However, not all navigations of extracellular vesicles are short. Vesicles of various specificities can in fact undergo long navigations. In this case their pathway can include filtrations through capillary walls with accumulation in the serum, urine and other fluids. In fact, mixtures of extracellular vesicles are always present in these fluids. In pathological conditions, particularly during growth of cancers and a few other diseases, the concentration of vesicles in the fluids increases, with changes of their specificity. Therefore, analyses of these vesicles can be important for the diagnosis of diseases and possibly also for the choice of their therapy. The investigation of vesicles isolated from the fluids is therefore of growing interest. In the near future it is expected to be employed more and more, especially when diseases are suspected or recognized at an early stage.


The two types of extracellular vesicles, originated and released by completely different processes, share many properties including many molecules and several functions, important from both physiological and pathological points of view. Among the common physiological properties is the expansion of the cell space, from that delimited by the plasma membrane to the space of vesicle navigation. Moreover, during the first stage of their generation, extracellular vesicles concentrate specific components in their membranes, which therefore become quite different from the membranes of origin, those of MVBs for exosomes and the plasma membrane for ectosomes. Large differences exist also for the vesicle contents (proteins, RNAs and DNA sequences) with respect to the cytosol. The latter differences start with the binding of some cytosolic components to proteins of the vesicle membrane, followed by their binding to additional components, with ensuing generation of the matrices of vesicle lumena. The most interesting processes, however, are vesicle fusions, largely undefined both in terms of receptors involved and establishment of membrane continuities. From the pathological point of view, the changes of expression of the proteins encoded by RNAs and DNAs transferred to the cytosol by vesicle fusion are highly important. This process can account for the generation of critical proteins in cancer cells, due to the new DNA transcription and/ or RNAs translation processes. Also important are the changes of vesicles in the serum and urine already discussed.

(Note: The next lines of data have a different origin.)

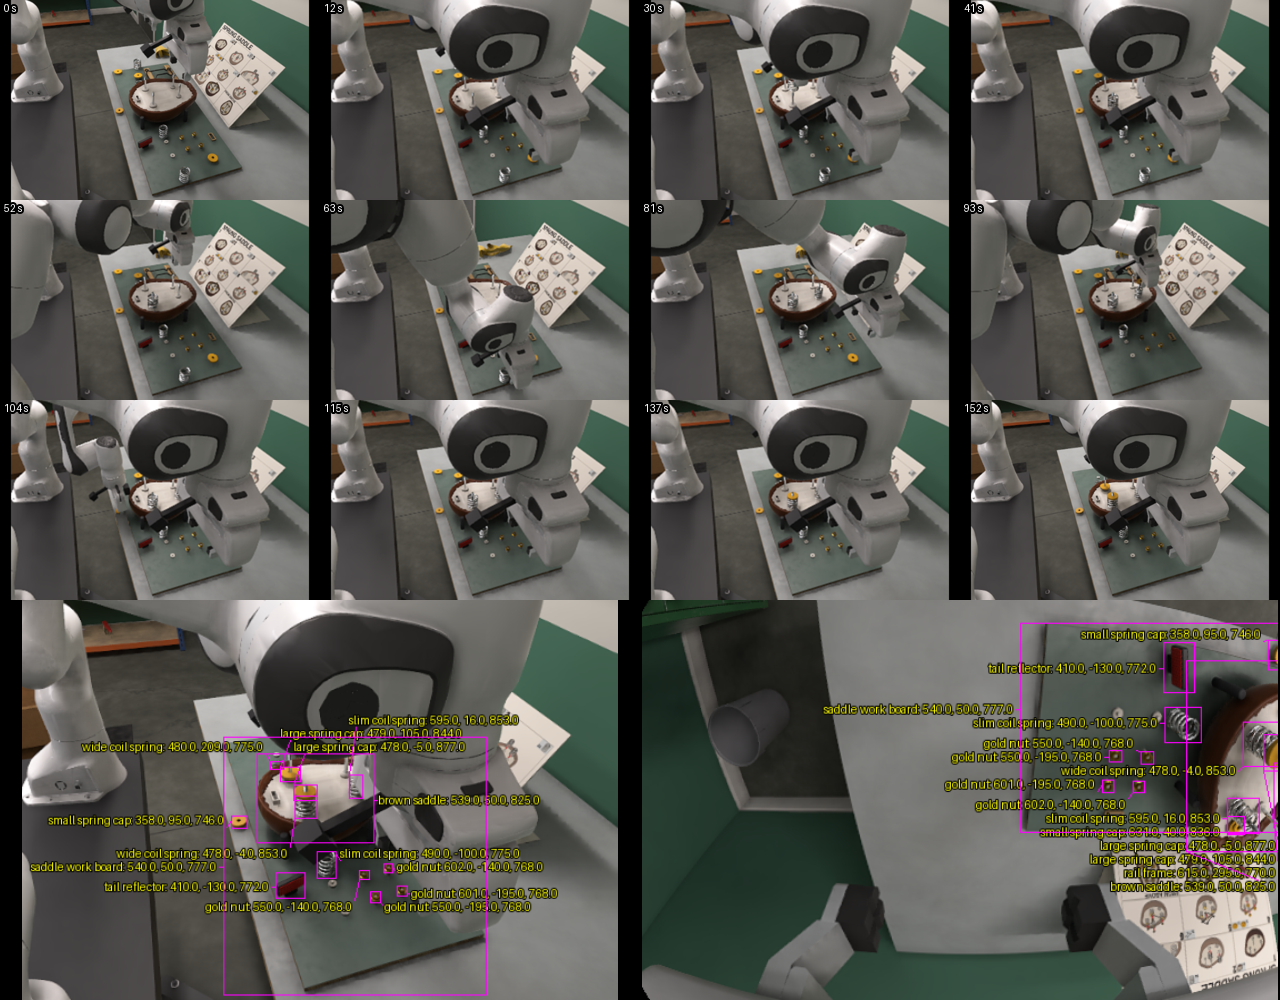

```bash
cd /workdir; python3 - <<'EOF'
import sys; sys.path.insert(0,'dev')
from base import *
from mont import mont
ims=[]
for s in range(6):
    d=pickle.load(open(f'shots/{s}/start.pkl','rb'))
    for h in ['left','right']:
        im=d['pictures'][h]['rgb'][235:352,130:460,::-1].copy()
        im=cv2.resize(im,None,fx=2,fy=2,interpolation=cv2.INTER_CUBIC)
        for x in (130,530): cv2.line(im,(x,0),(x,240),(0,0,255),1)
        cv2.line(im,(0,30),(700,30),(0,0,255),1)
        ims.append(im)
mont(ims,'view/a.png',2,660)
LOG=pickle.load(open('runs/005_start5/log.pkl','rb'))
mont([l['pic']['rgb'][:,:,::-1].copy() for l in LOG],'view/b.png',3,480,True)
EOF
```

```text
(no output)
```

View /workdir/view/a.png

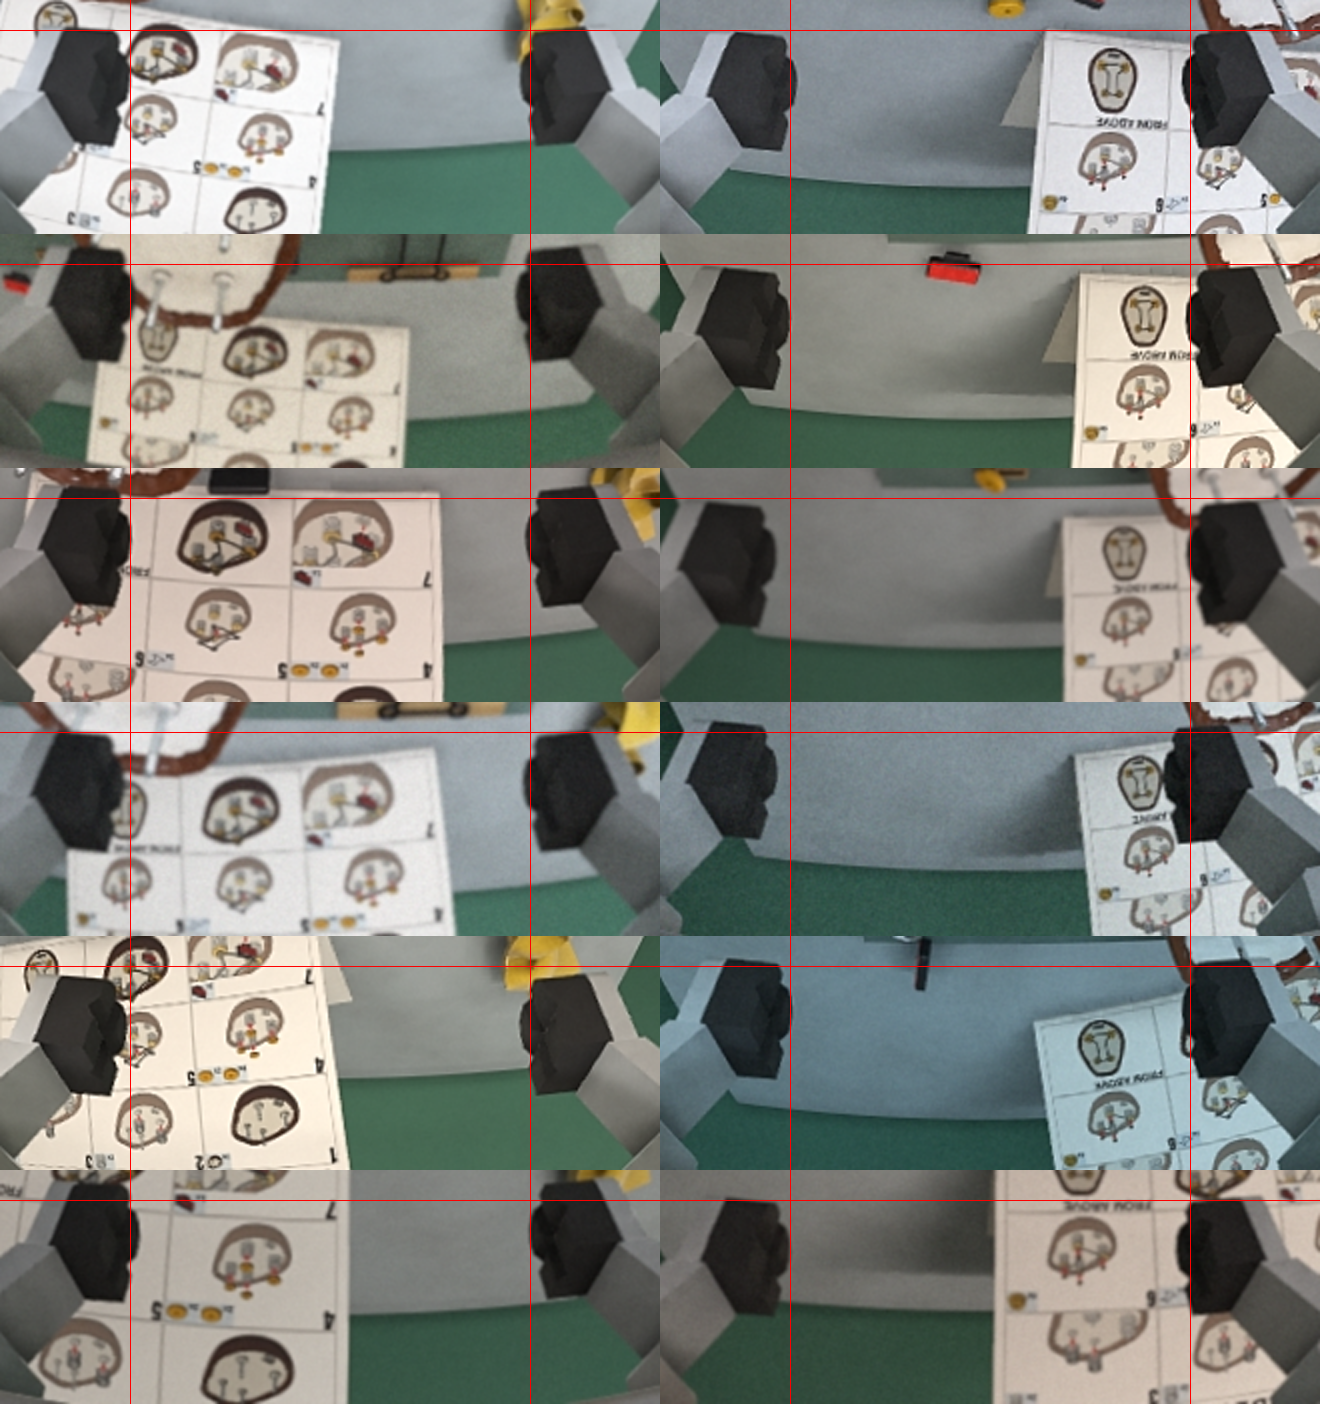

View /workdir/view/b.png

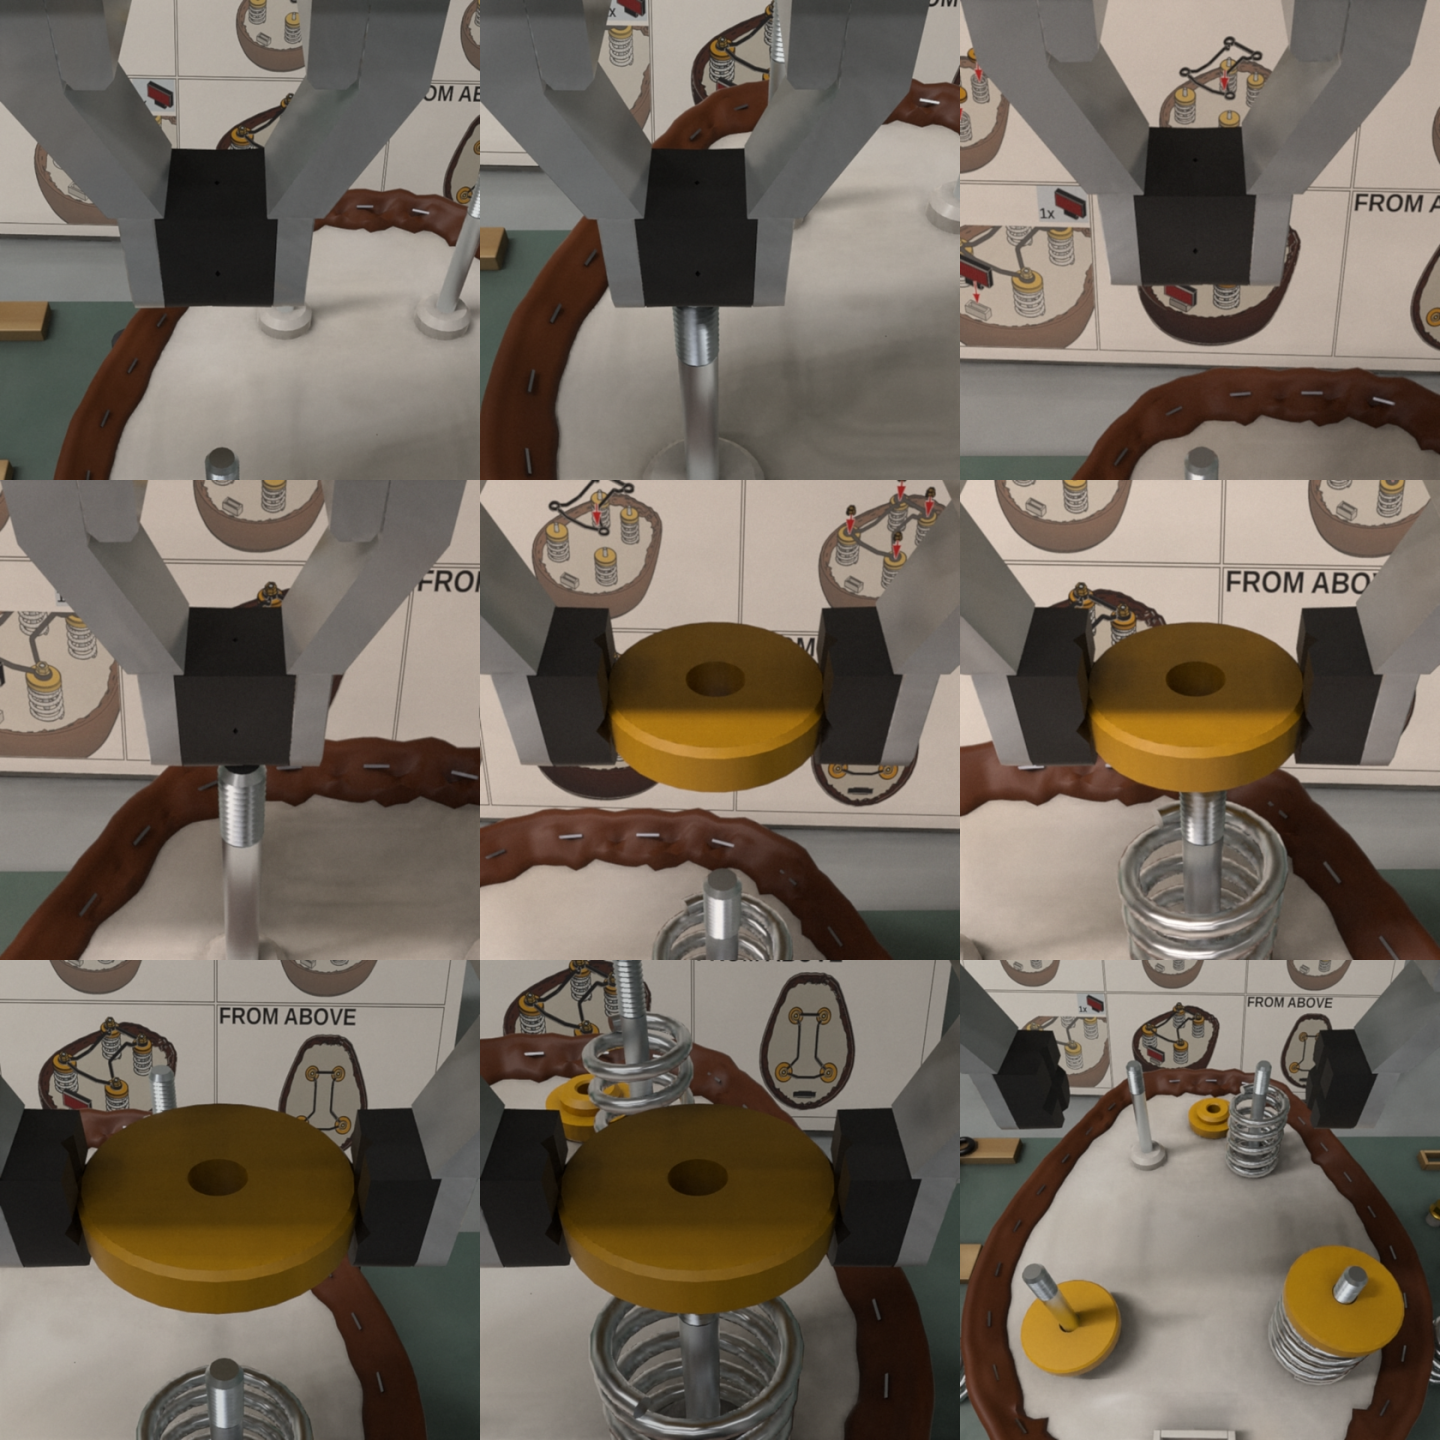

Extracellular vesicles are the subject of a specific Society, the International Society for Extracellular Vesicles (ISEV), which organizes a meeting every year. In this occasion attention is mostly focused on exosomes. However interest about ectosomes is growing. The concomitant investigation of the two types of vesicles, with recognition of their common and differential properties, is therefore becoming more and more popular. We expect that, in the future, new properties of the two types of vesicles will be identified, with interesting consequences also in pathology, the area in which most studies are now being carried out.


This review has been supported by the 5X1000 project and by the Italian Ministry of Health.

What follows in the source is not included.